BI24_2010/20_DAL MONDO DELLA POLITICA. Giulio Gazzola: “Evento in diretta di ‘Gioventù Nazionale’, in occasione della conferenza sul futuro dell’Europa”

_Giulio Gazzola (Membro biellese di Gioventù Nazionale)
Il 9 maggio, prenderà avvio la Conferenza sul futuro dell’Europa, un grande ciclo di eventi promosso dalle istituzioni europee, che dialogheranno con gli Stati, i cittadini e le parti sociali. Il fine di questi dialoghi è raccogliere idee e proposte per una riforma dell’assetto istituzionale della UE in senso più democratico e rappresentativo, per una governance economica più efficiente, per la definizione di strategie comuni su immigrazione, ambiente, politiche di sicurezza, salute, digitalizzazione e soprattutto a proposito della politica estera dell’Unione nel mondo postpandemico. L’obiettivo è, dunque, rilanciare il progetto democratico europeo, incentivando la partecipazione dal basso e non precludendo una revisione dei Trattati.
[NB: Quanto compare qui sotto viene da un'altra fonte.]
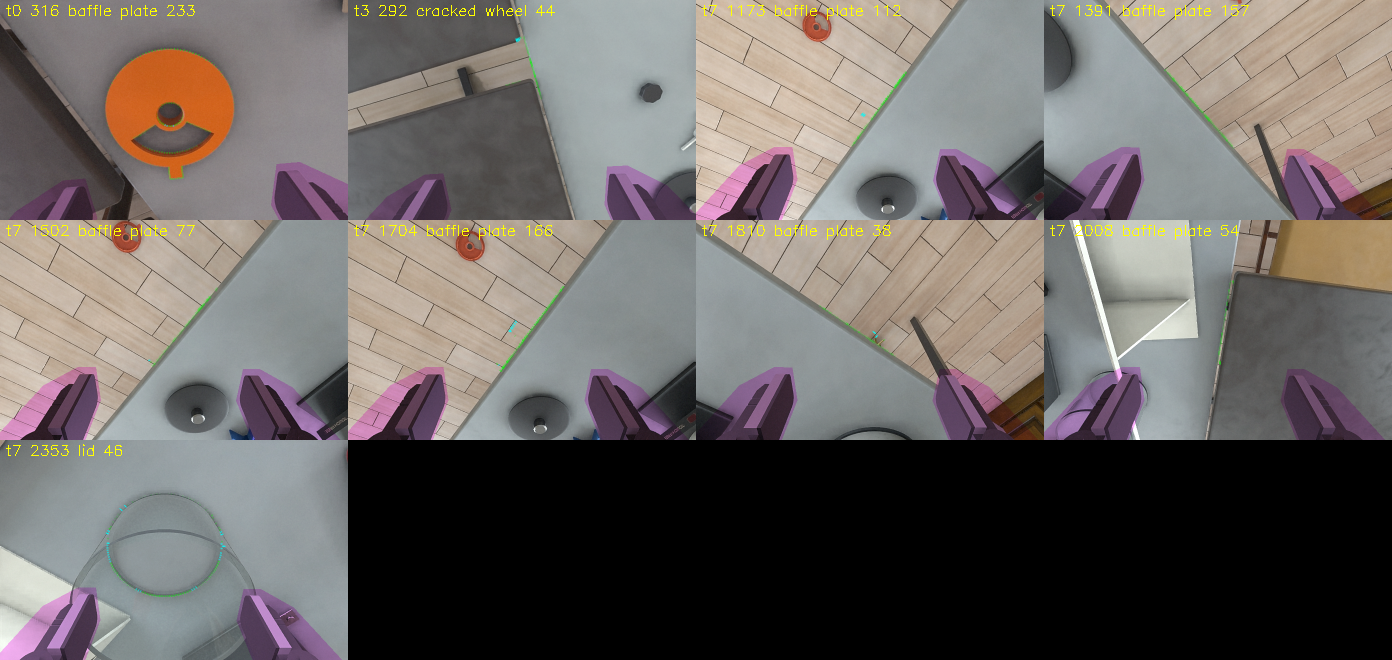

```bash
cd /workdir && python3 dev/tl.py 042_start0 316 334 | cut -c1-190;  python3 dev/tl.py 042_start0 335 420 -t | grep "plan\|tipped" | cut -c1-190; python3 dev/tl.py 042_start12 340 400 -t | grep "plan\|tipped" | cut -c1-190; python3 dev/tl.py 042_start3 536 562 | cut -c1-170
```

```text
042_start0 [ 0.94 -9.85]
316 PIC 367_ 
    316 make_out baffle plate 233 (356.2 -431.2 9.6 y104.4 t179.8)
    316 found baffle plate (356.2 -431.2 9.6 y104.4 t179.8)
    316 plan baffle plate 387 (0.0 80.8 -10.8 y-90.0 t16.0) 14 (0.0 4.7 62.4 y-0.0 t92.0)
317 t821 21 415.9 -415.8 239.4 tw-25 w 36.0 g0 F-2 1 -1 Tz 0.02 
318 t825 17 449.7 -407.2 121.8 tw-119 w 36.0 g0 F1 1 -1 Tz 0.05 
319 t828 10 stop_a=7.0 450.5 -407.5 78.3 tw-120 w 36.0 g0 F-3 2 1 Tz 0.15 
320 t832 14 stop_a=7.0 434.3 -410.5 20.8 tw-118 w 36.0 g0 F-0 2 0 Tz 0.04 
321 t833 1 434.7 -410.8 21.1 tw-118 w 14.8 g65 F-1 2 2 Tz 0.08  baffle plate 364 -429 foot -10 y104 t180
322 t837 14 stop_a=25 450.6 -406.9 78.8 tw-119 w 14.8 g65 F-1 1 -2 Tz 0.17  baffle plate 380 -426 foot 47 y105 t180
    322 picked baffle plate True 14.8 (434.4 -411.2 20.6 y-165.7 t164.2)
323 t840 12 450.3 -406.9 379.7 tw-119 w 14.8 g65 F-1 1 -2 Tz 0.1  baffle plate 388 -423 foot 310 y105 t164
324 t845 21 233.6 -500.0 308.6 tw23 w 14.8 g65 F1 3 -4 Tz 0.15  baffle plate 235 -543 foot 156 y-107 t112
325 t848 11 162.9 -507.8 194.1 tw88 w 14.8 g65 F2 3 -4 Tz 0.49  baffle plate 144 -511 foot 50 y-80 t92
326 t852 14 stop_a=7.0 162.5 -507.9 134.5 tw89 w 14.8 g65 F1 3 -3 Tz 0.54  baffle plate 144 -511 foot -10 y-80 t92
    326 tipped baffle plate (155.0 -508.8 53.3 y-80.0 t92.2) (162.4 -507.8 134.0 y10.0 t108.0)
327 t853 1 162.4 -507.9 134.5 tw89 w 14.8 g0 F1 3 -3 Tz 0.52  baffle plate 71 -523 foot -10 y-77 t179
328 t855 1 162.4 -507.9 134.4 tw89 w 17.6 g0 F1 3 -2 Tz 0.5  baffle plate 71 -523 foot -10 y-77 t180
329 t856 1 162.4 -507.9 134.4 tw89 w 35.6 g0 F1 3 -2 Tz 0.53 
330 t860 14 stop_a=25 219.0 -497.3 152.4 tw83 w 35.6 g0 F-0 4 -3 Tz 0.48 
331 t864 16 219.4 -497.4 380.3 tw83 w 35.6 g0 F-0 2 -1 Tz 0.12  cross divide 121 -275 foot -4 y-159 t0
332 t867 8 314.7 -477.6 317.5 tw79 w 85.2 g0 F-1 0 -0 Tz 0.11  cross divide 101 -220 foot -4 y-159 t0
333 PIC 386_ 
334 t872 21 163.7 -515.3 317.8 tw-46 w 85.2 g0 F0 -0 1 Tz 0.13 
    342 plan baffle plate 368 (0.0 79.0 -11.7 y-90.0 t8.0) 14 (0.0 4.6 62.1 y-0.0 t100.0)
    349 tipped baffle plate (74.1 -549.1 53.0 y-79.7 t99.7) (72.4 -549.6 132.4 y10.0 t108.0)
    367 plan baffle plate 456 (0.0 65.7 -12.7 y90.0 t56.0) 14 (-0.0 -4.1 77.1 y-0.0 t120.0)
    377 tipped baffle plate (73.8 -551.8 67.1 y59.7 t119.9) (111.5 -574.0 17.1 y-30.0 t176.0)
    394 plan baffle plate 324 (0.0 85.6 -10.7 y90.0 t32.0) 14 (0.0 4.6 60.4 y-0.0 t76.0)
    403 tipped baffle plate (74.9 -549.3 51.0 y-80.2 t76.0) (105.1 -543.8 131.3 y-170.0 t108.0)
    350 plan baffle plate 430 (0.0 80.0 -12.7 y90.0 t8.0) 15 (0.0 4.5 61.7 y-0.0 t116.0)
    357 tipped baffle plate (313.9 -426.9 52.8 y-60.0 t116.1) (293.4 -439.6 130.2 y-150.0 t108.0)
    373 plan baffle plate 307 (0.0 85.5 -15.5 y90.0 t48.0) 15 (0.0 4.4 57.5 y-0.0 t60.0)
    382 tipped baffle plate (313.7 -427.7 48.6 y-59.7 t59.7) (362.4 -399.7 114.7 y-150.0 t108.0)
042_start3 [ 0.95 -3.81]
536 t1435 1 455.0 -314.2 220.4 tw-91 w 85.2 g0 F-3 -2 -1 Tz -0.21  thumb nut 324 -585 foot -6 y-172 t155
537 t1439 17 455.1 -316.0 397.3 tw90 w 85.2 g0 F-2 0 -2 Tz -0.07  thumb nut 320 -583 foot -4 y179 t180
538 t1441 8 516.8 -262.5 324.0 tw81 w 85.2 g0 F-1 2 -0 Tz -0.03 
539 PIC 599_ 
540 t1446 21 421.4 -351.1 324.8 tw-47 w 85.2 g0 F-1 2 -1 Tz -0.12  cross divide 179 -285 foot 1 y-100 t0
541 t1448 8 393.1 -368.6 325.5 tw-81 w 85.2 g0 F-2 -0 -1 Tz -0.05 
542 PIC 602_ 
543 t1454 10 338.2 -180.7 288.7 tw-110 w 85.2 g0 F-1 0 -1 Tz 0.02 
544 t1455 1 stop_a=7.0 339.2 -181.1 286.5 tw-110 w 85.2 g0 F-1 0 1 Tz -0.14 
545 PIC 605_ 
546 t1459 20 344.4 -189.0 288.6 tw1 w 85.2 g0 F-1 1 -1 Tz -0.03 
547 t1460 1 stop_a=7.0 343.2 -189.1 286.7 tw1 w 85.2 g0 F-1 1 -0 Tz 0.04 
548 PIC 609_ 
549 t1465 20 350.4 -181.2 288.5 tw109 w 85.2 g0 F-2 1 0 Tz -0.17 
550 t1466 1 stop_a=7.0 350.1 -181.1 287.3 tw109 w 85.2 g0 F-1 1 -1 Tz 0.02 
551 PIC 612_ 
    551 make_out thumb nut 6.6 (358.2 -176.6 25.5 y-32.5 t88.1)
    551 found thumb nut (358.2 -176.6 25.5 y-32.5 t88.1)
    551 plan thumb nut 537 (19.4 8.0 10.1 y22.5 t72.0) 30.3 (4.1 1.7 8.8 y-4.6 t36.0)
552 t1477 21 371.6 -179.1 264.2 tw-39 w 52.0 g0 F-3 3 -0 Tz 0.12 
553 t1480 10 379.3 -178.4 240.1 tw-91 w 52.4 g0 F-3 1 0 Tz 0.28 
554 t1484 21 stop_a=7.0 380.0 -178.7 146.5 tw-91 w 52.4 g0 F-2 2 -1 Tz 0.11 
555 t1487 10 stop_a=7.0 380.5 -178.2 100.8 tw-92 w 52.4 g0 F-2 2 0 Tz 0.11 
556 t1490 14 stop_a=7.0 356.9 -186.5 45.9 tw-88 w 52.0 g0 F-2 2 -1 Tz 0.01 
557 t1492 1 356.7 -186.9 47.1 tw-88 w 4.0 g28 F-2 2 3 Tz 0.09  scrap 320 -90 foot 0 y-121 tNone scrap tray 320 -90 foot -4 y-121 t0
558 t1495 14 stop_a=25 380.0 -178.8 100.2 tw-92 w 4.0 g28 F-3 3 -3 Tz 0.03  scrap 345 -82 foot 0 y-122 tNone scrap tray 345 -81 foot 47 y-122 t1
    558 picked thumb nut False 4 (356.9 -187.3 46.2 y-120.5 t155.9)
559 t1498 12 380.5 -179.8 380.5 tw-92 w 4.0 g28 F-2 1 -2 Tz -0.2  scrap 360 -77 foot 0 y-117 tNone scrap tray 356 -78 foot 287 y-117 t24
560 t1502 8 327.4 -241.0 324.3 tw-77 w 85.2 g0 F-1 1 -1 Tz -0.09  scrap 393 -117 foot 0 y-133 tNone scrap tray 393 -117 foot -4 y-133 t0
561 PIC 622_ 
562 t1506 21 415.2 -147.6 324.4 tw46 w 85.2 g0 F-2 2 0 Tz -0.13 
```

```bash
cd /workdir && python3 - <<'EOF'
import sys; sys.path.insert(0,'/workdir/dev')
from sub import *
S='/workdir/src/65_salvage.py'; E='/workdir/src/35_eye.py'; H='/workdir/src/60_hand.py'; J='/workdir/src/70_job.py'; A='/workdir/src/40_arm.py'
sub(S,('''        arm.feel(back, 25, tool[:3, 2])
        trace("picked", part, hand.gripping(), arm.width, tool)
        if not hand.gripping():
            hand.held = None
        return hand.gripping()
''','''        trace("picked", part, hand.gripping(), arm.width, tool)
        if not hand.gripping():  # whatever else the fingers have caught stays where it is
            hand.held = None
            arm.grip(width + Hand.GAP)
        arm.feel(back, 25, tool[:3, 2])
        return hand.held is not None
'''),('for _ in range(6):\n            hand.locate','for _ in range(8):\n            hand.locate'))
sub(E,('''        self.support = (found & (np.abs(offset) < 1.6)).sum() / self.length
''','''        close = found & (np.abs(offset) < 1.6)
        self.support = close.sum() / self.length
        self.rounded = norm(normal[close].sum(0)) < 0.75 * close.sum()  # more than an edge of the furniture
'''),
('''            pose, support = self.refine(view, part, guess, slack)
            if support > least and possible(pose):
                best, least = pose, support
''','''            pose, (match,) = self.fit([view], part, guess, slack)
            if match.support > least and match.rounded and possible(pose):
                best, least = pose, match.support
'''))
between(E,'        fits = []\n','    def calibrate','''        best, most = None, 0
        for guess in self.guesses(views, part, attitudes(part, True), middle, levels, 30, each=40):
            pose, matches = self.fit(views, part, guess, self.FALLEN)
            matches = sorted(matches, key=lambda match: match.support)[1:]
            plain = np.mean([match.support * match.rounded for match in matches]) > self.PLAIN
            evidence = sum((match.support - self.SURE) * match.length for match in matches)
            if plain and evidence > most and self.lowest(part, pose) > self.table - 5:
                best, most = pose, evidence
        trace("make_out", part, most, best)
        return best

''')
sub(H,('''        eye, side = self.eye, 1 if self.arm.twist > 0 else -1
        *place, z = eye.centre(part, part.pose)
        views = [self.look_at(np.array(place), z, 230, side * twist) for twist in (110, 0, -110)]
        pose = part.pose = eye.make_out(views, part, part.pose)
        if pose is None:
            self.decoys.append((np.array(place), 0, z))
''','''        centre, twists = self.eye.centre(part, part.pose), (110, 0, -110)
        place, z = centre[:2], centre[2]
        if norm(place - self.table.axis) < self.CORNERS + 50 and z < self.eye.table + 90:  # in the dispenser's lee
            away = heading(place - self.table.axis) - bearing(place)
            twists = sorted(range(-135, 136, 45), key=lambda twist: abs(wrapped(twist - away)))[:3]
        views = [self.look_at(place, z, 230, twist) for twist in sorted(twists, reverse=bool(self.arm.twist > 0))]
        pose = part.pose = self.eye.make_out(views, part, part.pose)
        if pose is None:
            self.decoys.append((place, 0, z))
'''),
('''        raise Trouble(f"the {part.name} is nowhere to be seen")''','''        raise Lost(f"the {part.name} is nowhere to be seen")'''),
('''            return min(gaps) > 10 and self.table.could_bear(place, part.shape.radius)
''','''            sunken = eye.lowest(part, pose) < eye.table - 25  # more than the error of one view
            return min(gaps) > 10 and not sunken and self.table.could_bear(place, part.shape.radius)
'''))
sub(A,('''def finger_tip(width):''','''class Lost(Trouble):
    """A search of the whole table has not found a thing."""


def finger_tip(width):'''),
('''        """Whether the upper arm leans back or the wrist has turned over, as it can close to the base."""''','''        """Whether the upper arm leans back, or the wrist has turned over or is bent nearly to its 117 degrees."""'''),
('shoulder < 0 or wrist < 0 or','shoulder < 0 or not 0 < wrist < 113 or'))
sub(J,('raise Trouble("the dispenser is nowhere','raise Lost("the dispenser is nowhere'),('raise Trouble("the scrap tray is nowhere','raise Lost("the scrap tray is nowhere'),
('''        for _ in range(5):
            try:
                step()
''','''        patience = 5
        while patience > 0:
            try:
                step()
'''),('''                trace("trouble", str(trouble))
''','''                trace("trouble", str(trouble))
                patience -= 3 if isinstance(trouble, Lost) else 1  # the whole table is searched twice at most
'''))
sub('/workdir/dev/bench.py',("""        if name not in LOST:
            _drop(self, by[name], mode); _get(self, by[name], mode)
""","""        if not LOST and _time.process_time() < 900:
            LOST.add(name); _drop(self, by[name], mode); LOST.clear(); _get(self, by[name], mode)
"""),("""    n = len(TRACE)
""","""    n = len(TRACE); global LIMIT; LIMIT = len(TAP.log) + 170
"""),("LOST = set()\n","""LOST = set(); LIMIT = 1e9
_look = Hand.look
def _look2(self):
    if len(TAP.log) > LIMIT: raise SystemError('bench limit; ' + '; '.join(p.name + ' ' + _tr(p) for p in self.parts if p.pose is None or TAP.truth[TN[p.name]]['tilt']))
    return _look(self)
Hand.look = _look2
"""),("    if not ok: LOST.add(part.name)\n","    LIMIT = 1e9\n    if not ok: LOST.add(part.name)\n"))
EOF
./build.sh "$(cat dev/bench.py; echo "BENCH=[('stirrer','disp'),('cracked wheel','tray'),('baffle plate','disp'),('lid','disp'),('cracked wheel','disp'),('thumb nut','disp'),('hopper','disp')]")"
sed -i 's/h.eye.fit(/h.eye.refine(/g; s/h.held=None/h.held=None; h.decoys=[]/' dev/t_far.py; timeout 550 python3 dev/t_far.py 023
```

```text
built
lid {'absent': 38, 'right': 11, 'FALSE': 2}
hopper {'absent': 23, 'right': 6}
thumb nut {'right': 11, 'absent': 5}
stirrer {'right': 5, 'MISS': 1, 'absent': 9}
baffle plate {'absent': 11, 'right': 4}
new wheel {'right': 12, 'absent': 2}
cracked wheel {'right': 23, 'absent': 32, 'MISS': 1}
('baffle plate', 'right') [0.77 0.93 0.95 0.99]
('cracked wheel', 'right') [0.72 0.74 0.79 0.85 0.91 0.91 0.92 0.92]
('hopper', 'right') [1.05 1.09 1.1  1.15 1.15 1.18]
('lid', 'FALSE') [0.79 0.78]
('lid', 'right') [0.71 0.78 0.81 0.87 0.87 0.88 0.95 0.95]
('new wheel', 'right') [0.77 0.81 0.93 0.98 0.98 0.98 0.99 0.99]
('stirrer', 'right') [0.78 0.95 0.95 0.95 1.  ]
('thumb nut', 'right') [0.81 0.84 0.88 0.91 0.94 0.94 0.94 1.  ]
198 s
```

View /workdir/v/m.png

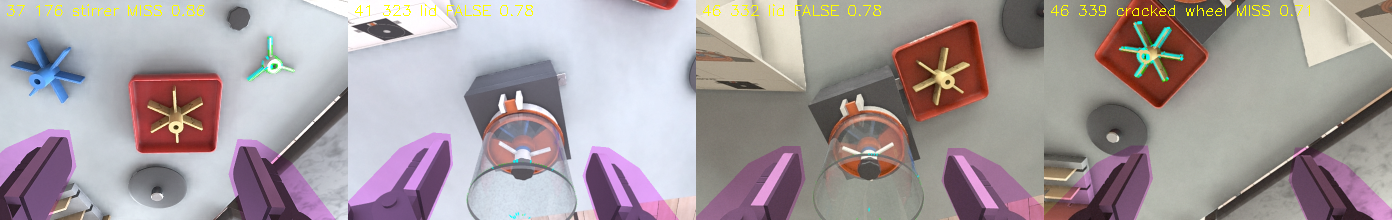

Un’idea ambiziosa e sicuramente positiva, anche se poi dalla fase di dialogo e ascolto a quella di riforma vera e propria potrebbe cadere il castello retorico costruito dal trio Commissione-Consiglio#Parlamento. Ovviamente, ci auguriamo che ciò non accada.
È evidente che questo evento, che in Italia purtroppo sta passando molto in sordina, può avere una portata storica determinante e quindi abbiamo deciso di trattare questi temi attraverso un dibattito in diretta sulla pagina Facebook di Magnete, giornale online di Gioventù Nazionale, lunedì maggio alle 21.15. Avrò l’onore di moderare questa serata, nella quale interverranno l’On. Carlo Fidanza, capodelegazione di Fratelli d’Italia al Parlamento europeo, il prof. Alessandro Mangia, ordinario di diritto costituzionale all’Università Cattolica di Milano, e Angelo Polimeno Bottai, vicedirettore del TG1 e autore di libri sull’euro e le politiche economiche della UE.
In apertura porterà i suoi saluti Francesco Di Giuseppe, vicepresidente di Gioventù Nazionale. Vogliamo approcciarci al tema tenendoci ugualmente ben distanti dalle opposte cosiddette “retorica del successo” e “retorica dell’insuccesso”, che sono semplificazioni controproducenti per chi voglia trattare seriamente il problema del futuro della costruzione europea. Adotteremo invece un approccio certamente critico, poiché non è possibile far finta di non vedere che l’architettura istituzionale della UE è farraginosa e inefficiente e presenta un grado di democraticità e rappresentatività veramente basso; o che il sistema della moneta unica ha evidenti difetti genetici e soprattutto una governance schiava del mito dell’austerità espansiva, che impedisce l’adozione di politiche strategiche per gli Stati membri, e priva di strumenti sovranazionali necessari per la messa in atto di politiche strategiche per il complesso di essi; o ancora che mancano strategie comuni sui più svariati temi, il che è stato evidente con la crisi migratoria ed è evidente ora nel contesto pandemico, ma che è evidente ogniqualvolta si verifichi una situazione di tensione geopolitica: in un mondo in cui l’influenza geopolitica si esercita più con strumenti di soft power che di hard power, è possibile che la più potente arma diplomatica, il commercio, sia ambito di competenza esclusiva della UE, quando manca del tutto una strategia unitaria di politica estera, una visione geopolitica comune ai 27?
L’Unione Europea come è stata conformata dai vari Trattati di Maastricht, Amsterdam e Lisbona, evidentemente non ha funzionato e l’esempio del Regno Unito, che, uscito dalla UE, ha organizzato una rapida campagna vaccinale e ha in previsione un’importante ripresa economica può ridare voce alle istanze antieuropeiste. L’Unione Europea, se vuole sopravvivere, necessita di una vera e propria rivoluzione, a partire, appunto, dall’architettura istituzionale e dalla governance economica. Lunedì sera, con ospiti di eccezione, cercheremo di capire in cosa debba consistere questa rivoluzione e se vi sono le possibilità per cui si verifichi.